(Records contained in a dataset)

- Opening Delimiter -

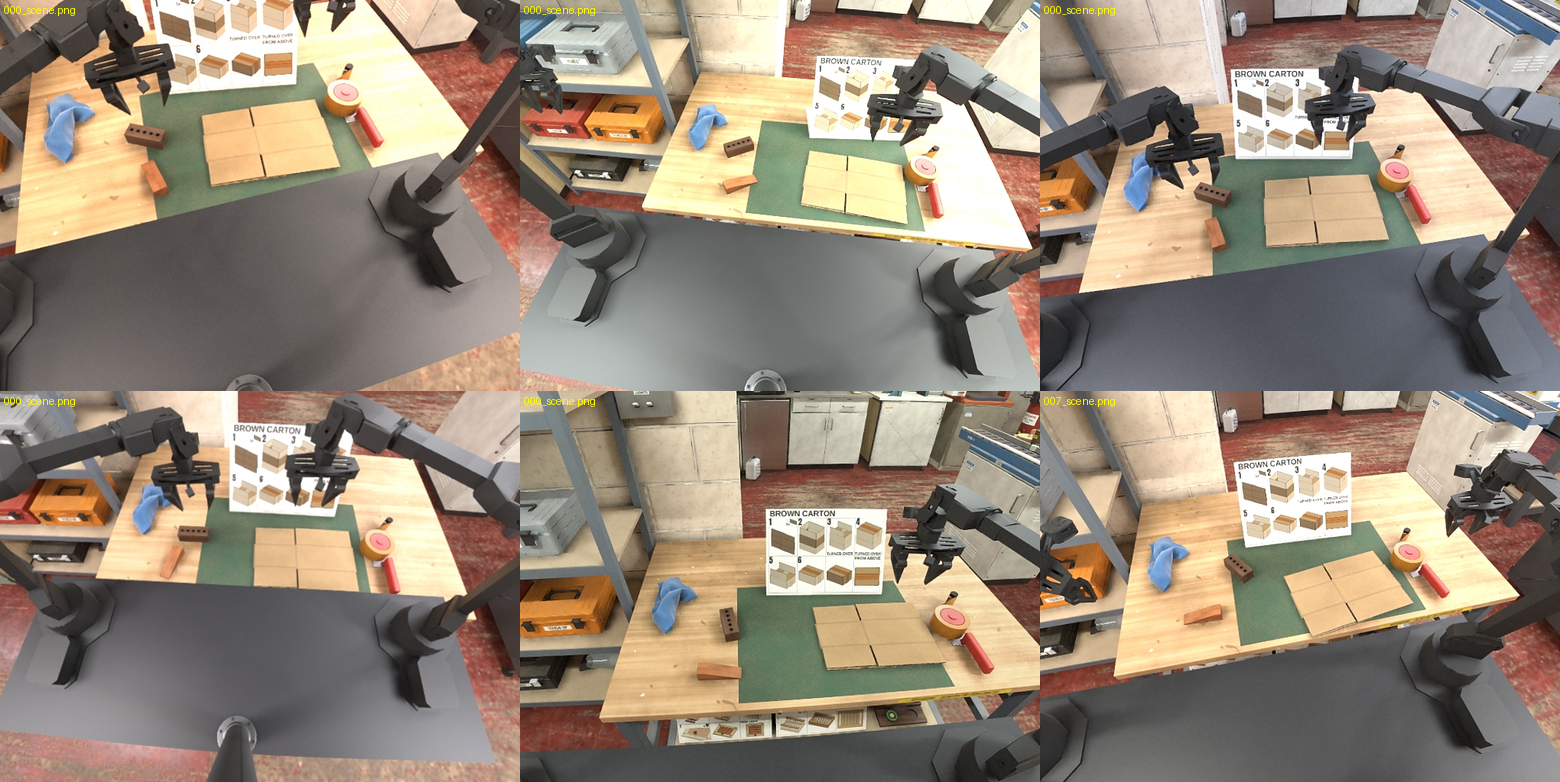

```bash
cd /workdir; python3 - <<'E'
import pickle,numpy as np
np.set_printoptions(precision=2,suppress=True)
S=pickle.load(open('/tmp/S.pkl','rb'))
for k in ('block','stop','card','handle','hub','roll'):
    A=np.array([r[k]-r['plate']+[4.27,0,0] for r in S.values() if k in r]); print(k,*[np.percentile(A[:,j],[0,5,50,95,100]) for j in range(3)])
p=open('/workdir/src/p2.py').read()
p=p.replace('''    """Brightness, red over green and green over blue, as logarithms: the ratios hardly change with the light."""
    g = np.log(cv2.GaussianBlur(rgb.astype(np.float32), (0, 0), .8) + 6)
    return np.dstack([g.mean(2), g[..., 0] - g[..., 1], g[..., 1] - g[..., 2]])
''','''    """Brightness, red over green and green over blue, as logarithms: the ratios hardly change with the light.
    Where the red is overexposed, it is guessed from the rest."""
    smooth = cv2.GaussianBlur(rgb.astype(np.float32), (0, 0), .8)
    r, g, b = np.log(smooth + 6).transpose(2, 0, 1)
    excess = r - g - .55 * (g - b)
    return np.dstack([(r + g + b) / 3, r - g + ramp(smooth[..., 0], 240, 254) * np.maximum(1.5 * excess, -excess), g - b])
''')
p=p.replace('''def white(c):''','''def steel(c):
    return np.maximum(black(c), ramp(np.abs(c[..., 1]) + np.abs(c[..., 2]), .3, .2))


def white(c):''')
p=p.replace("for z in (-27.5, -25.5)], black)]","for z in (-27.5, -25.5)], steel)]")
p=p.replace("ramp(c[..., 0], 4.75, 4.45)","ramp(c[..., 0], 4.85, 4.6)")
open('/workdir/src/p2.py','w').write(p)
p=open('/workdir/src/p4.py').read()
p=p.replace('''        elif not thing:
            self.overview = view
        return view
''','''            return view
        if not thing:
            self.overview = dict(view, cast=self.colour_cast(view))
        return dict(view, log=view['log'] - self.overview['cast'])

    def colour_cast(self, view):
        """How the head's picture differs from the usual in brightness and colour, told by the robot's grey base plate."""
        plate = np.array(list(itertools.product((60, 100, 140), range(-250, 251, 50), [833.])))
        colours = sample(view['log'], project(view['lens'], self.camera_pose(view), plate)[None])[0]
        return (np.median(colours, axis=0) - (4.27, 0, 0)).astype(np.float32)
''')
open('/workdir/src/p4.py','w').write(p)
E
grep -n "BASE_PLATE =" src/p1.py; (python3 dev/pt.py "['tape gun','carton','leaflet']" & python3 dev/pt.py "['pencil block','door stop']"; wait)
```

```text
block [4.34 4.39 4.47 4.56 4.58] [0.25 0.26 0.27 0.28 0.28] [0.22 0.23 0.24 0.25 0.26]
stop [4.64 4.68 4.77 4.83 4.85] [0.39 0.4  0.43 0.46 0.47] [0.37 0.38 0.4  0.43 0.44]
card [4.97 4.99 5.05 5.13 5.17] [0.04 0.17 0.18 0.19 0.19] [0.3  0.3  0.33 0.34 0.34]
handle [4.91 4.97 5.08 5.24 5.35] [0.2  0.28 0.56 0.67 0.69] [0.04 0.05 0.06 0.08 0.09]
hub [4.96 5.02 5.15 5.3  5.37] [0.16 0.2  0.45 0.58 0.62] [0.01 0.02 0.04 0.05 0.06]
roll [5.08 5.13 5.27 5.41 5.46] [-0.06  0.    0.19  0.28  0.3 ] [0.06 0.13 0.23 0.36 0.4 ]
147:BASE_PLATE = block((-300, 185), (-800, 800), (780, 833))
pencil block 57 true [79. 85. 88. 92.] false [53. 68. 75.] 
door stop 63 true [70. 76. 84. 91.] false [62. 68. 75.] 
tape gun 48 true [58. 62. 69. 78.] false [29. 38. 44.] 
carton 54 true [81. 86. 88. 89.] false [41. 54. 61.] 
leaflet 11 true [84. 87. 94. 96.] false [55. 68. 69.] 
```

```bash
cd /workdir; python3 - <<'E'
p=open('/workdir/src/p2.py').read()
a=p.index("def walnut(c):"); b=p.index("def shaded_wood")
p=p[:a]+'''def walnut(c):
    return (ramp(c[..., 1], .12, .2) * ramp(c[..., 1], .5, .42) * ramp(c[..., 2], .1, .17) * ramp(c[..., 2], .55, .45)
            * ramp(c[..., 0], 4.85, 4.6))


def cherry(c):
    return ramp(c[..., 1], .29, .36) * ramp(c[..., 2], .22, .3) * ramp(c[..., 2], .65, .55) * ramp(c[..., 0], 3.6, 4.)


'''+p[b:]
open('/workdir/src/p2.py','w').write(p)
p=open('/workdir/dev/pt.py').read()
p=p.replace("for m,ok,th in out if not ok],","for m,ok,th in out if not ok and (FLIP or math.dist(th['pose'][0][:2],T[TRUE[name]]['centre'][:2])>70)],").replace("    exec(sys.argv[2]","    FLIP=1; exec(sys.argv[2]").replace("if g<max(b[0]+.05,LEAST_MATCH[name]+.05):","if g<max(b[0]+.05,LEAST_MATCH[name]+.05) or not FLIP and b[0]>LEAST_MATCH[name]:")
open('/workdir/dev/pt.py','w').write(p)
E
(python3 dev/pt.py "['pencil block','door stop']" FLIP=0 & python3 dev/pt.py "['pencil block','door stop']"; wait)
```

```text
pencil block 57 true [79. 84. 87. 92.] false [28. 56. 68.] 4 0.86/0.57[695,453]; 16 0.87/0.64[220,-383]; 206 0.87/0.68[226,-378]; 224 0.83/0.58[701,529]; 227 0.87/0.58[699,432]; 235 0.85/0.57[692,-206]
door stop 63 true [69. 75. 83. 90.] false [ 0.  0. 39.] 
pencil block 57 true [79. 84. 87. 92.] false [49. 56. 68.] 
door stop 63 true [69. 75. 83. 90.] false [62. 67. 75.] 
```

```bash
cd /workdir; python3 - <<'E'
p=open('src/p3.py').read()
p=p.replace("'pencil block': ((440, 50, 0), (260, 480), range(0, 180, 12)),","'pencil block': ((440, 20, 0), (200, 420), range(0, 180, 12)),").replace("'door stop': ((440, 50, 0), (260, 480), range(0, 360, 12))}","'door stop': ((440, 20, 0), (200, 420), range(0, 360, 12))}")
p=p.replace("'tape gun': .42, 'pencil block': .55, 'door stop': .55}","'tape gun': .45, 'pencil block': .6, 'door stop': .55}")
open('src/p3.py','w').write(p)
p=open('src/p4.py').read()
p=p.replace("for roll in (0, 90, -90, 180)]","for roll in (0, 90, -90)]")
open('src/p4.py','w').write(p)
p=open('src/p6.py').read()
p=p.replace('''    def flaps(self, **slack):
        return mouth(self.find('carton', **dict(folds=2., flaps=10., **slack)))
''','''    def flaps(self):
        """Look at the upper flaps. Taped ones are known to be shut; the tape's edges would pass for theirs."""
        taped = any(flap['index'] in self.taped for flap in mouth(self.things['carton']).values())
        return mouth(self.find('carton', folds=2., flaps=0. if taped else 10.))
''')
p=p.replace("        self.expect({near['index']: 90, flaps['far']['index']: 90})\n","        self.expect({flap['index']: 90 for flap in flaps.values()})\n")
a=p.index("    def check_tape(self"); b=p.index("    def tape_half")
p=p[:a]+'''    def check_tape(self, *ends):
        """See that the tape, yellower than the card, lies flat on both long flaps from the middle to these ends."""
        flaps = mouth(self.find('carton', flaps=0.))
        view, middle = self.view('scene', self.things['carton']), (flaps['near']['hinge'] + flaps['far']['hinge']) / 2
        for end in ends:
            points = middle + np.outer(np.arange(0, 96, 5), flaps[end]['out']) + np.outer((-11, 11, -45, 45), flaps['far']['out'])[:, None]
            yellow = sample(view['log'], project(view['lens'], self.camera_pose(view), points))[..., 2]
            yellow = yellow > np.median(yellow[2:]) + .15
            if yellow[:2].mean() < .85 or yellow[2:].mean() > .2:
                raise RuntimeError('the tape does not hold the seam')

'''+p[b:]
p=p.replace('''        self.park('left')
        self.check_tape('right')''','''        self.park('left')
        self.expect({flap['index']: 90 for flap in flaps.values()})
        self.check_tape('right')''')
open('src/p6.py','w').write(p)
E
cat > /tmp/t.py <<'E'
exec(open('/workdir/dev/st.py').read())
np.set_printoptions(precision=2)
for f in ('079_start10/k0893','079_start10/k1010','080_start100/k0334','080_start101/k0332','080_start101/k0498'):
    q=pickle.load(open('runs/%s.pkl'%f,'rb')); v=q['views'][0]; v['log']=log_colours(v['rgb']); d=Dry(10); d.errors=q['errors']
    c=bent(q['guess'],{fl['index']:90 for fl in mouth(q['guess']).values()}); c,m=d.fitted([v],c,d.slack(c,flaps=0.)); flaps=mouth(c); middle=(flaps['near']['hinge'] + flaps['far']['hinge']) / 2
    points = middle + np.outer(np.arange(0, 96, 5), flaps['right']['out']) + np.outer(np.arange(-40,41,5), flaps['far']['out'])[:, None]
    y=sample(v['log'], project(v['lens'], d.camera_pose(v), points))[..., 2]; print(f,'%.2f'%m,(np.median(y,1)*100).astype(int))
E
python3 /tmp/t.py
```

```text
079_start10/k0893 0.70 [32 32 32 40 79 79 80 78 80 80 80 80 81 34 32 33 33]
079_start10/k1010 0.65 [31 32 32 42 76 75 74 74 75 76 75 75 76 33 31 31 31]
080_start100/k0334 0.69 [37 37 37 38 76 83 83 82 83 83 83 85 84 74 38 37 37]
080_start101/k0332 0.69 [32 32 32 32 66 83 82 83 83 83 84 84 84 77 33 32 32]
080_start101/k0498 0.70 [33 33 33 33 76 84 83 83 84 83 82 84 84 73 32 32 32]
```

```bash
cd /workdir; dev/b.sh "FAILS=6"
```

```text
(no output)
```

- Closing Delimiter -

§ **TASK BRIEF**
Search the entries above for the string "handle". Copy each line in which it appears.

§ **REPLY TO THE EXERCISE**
for k in ('block','stop','card','handle','hub','roll'):
handle [4.91 4.97 5.08 5.24 5.35] [0.2  0.28 0.56 0.67 0.69] [0.04 0.05 0.06 0.08 0.09]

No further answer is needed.